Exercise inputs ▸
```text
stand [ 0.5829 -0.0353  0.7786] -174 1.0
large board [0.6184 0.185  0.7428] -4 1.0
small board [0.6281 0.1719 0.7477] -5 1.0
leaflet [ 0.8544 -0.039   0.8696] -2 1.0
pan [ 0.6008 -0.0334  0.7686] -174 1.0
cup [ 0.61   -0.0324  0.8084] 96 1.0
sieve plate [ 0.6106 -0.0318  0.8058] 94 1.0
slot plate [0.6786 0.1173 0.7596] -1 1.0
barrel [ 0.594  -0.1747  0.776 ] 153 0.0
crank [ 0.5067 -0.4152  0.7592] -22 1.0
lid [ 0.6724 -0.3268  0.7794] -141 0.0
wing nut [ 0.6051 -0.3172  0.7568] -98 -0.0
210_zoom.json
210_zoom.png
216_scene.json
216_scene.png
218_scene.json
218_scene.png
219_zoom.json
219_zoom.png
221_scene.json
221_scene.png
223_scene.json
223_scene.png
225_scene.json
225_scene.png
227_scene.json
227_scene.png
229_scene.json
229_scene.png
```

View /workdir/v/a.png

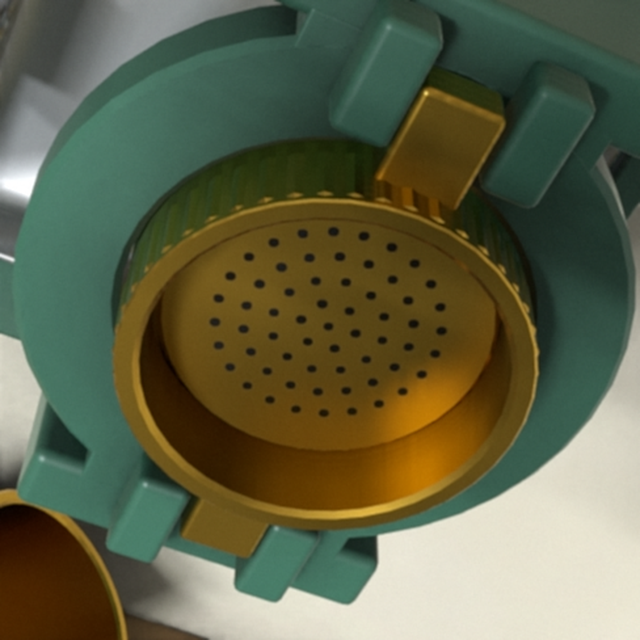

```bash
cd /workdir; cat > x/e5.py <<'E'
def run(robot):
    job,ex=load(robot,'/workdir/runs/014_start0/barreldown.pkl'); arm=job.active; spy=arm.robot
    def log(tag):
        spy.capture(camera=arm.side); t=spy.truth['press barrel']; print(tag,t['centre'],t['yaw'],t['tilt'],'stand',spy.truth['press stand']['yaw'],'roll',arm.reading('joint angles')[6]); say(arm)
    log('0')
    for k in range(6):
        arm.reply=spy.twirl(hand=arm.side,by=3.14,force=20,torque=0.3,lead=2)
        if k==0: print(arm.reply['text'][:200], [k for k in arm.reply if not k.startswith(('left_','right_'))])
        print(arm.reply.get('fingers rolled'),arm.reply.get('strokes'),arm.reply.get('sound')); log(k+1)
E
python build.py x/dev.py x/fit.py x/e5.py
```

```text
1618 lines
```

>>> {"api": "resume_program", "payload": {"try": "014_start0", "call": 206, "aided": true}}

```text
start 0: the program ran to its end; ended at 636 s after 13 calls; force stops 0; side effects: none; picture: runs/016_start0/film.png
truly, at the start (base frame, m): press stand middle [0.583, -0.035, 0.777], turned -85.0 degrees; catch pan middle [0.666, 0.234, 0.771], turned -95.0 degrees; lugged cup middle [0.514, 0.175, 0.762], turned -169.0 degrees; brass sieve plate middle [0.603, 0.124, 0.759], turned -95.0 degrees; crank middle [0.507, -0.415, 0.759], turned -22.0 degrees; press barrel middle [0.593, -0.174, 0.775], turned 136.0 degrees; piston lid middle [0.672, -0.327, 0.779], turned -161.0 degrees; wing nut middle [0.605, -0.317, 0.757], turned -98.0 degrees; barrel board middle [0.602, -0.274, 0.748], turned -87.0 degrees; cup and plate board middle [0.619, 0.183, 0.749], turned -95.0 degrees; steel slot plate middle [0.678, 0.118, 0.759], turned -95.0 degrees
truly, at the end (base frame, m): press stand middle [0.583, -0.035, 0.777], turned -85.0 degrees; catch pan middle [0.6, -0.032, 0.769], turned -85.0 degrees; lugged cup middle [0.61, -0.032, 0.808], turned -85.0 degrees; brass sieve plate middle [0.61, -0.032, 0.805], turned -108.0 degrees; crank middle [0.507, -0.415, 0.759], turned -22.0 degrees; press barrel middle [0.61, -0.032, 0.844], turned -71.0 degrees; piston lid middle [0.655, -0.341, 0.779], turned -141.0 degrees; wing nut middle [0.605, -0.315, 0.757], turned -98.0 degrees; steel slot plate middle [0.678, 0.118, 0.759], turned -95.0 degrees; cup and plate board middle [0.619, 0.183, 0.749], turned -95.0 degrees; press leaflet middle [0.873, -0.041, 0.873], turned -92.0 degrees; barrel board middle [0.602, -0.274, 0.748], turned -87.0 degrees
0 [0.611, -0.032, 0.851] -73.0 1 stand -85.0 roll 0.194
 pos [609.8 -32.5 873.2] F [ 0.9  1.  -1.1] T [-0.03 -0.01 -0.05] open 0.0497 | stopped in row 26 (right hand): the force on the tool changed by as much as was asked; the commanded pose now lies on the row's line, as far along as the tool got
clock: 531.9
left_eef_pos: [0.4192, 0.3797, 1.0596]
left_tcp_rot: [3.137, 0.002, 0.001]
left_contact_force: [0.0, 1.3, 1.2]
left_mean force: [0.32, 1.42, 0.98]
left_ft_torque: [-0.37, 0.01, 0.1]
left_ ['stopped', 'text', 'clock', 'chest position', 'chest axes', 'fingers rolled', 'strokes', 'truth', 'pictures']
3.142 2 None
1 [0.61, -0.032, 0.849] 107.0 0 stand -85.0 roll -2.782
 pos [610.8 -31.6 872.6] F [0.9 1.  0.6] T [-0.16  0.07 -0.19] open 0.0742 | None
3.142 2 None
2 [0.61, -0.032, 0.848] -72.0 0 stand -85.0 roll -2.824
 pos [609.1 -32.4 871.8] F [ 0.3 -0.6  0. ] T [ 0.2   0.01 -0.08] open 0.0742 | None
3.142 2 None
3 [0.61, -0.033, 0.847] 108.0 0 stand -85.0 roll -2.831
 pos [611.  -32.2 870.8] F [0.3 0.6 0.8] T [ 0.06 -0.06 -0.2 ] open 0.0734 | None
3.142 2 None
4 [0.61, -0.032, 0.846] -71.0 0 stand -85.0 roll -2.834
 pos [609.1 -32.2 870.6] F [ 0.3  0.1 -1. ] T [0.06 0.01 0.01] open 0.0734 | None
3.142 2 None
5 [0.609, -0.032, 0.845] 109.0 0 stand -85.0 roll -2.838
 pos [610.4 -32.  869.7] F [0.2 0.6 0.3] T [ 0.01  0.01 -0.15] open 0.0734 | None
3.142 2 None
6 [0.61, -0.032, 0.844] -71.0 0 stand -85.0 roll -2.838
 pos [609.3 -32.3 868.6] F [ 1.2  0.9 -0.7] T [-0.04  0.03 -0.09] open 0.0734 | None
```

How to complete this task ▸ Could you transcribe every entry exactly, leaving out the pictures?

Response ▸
```text
stand [ 0.5829 -0.0353  0.7786] -174 1.0
large board [0.6184 0.185  0.7428] -4 1.0
small board [0.6281 0.1719 0.7477] -5 1.0
leaflet [ 0.8544 -0.039   0.8696] -2 1.0
pan [ 0.6008 -0.0334  0.7686] -174 1.0
cup [ 0.61   -0.0324  0.8084] 96 1.0
sieve plate [ 0.6106 -0.0318  0.8058] 94 1.0
slot plate [0.6786 0.1173 0.7596] -1 1.0
barrel [ 0.594  -0.1747  0.776 ] 153 0.0
crank [ 0.5067 -0.4152  0.7592] -22 1.0
lid [ 0.6724 -0.3268  0.7794] -141 0.0
wing nut [ 0.6051 -0.3172  0.7568] -98 -0.0
210_zoom.json
210_zoom.png
216_scene.json
216_scene.png
218_scene.json
218_scene.png
219_zoom.json
219_zoom.png
221_scene.json
221_scene.png
223_scene.json
223_scene.png
225_scene.json
225_scene.png
227_scene.json
227_scene.png
229_scene.json
229_scene.png
```

View /workdir/v/a.png


```bash
cd /workdir; cat > x/e5.py <<'E'
def run(robot):
    job,ex=load(robot,'/workdir/runs/014_start0/barreldown.pkl'); arm=job.active; spy=arm.robot
    def log(tag):
        spy.capture(camera=arm.side); t=spy.truth['press barrel']; print(tag,t['centre'],t['yaw'],t['tilt'],'stand',spy.truth['press stand']['yaw'],'roll',arm.reading('joint angles')[6]); say(arm)
    log('0')
    for k in range(6):
        arm.reply=spy.twirl(hand=arm.side,by=3.14,force=20,torque=0.3,lead=2)
        if k==0: print(arm.reply['text'][:200], [k for k in arm.reply if not k.startswith(('left_','right_'))])
        print(arm.reply.get('fingers rolled'),arm.reply.get('strokes'),arm.reply.get('sound')); log(k+1)
E
python build.py x/dev.py x/fit.py x/e5.py
```

```text
1618 lines
```

>>> {"api": "resume_program", "payload": {"try": "014_start0", "call": 206, "aided": true}}

```text
start 0: the program ran to its end; ended at 636 s after 13 calls; force stops 0; side effects: none; picture: runs/016_start0/film.png
truly, at the start (base frame, m): press stand middle [0.583, -0.035, 0.777], turned -85.0 degrees; catch pan middle [0.666, 0.234, 0.771], turned -95.0 degrees; lugged cup middle [0.514, 0.175, 0.762], turned -169.0 degrees; brass sieve plate middle [0.603, 0.124, 0.759], turned -95.0 degrees; crank middle [0.507, -0.415, 0.759], turned -22.0 degrees; press barrel middle [0.593, -0.174, 0.775], turned 136.0 degrees; piston lid middle [0.672, -0.327, 0.779], turned -161.0 degrees; wing nut middle [0.605, -0.317, 0.757], turned -98.0 degrees; barrel board middle [0.602, -0.274, 0.748], turned -87.0 degrees; cup and plate board middle [0.619, 0.183, 0.749], turned -95.0 degrees; steel slot plate middle [0.678, 0.118, 0.759], turned -95.0 degrees
truly, at the end (base frame, m): press stand middle [0.583, -0.035, 0.777], turned -85.0 degrees; catch pan middle [0.6, -0.032, 0.769], turned -85.0 degrees; lugged cup middle [0.61, -0.032, 0.808], turned -85.0 degrees; brass sieve plate middle [0.61, -0.032, 0.805], turned -108.0 degrees; crank middle [0.507, -0.415, 0.759], turned -22.0 degrees; press barrel middle [0.61, -0.032, 0.844], turned -71.0 degrees; piston lid middle [0.655, -0.341, 0.779], turned -141.0 degrees; wing nut middle [0.605, -0.315, 0.757], turned -98.0 degrees; steel slot plate middle [0.678, 0.118, 0.759], turned -95.0 degrees; cup and plate board middle [0.619, 0.183, 0.749], turned -95.0 degrees; press leaflet middle [0.873, -0.041, 0.873], turned -92.0 degrees; barrel board middle [0.602, -0.274, 0.748], turned -87.0 degrees
0 [0.611, -0.032, 0.851] -73.0 1 stand -85.0 roll 0.194
 pos [609.8 -32.5 873.2] F [ 0.9  1.  -1.1] T [-0.03 -0.01 -0.05] open 0.0497 | stopped in row 26 (right hand): the force on the tool changed by as much as was asked; the commanded pose now lies on the row's line, as far along as the tool got
clock: 531.9
left_eef_pos: [0.4192, 0.3797, 1.0596]
left_tcp_rot: [3.137, 0.002, 0.001]
left_contact_force: [0.0, 1.3, 1.2]
left_mean force: [0.32, 1.42, 0.98]
left_ft_torque: [-0.37, 0.01, 0.1]
left_ ['stopped', 'text', 'clock', 'chest position', 'chest axes', 'fingers rolled', 'strokes', 'truth', 'pictures']
3.142 2 None
1 [0.61, -0.032, 0.849] 107.0 0 stand -85.0 roll -2.782
 pos [610.8 -31.6 872.6] F [0.9 1.  0.6] T [-0.16  0.07 -0.19] open 0.0742 | None
3.142 2 None
2 [0.61, -0.032, 0.848] -72.0 0 stand -85.0 roll -2.824
 pos [609.1 -32.4 871.8] F [ 0.3 -0.6  0. ] T [ 0.2   0.01 -0.08] open 0.0742 | None
3.142 2 None
3 [0.61, -0.033, 0.847] 108.0 0 stand -85.0 roll -2.831
 pos [611.  -32.2 870.8] F [0.3 0.6 0.8] T [ 0.06 -0.06 -0.2 ] open 0.0734 | None
3.142 2 None
4 [0.61, -0.032, 0.846] -71.0 0 stand -85.0 roll -2.834
 pos [609.1 -32.2 870.6] F [ 0.3  0.1 -1. ] T [0.06 0.01 0.01] open 0.0734 | None
3.142 2 None
5 [0.609, -0.032, 0.845] 109.0 0 stand -85.0 roll -2.838
 pos [610.4 -32.  869.7] F [0.2 0.6 0.3] T [ 0.01  0.01 -0.15] open 0.0734 | None
3.142 2 None
6 [0.61, -0.032, 0.844] -71.0 0 stand -85.0 roll -2.838
 pos [609.3 -32.3 868.6] F [ 1.2  0.9 -0.7] T [-0.04  0.03 -0.09] open 0.0734 | None
```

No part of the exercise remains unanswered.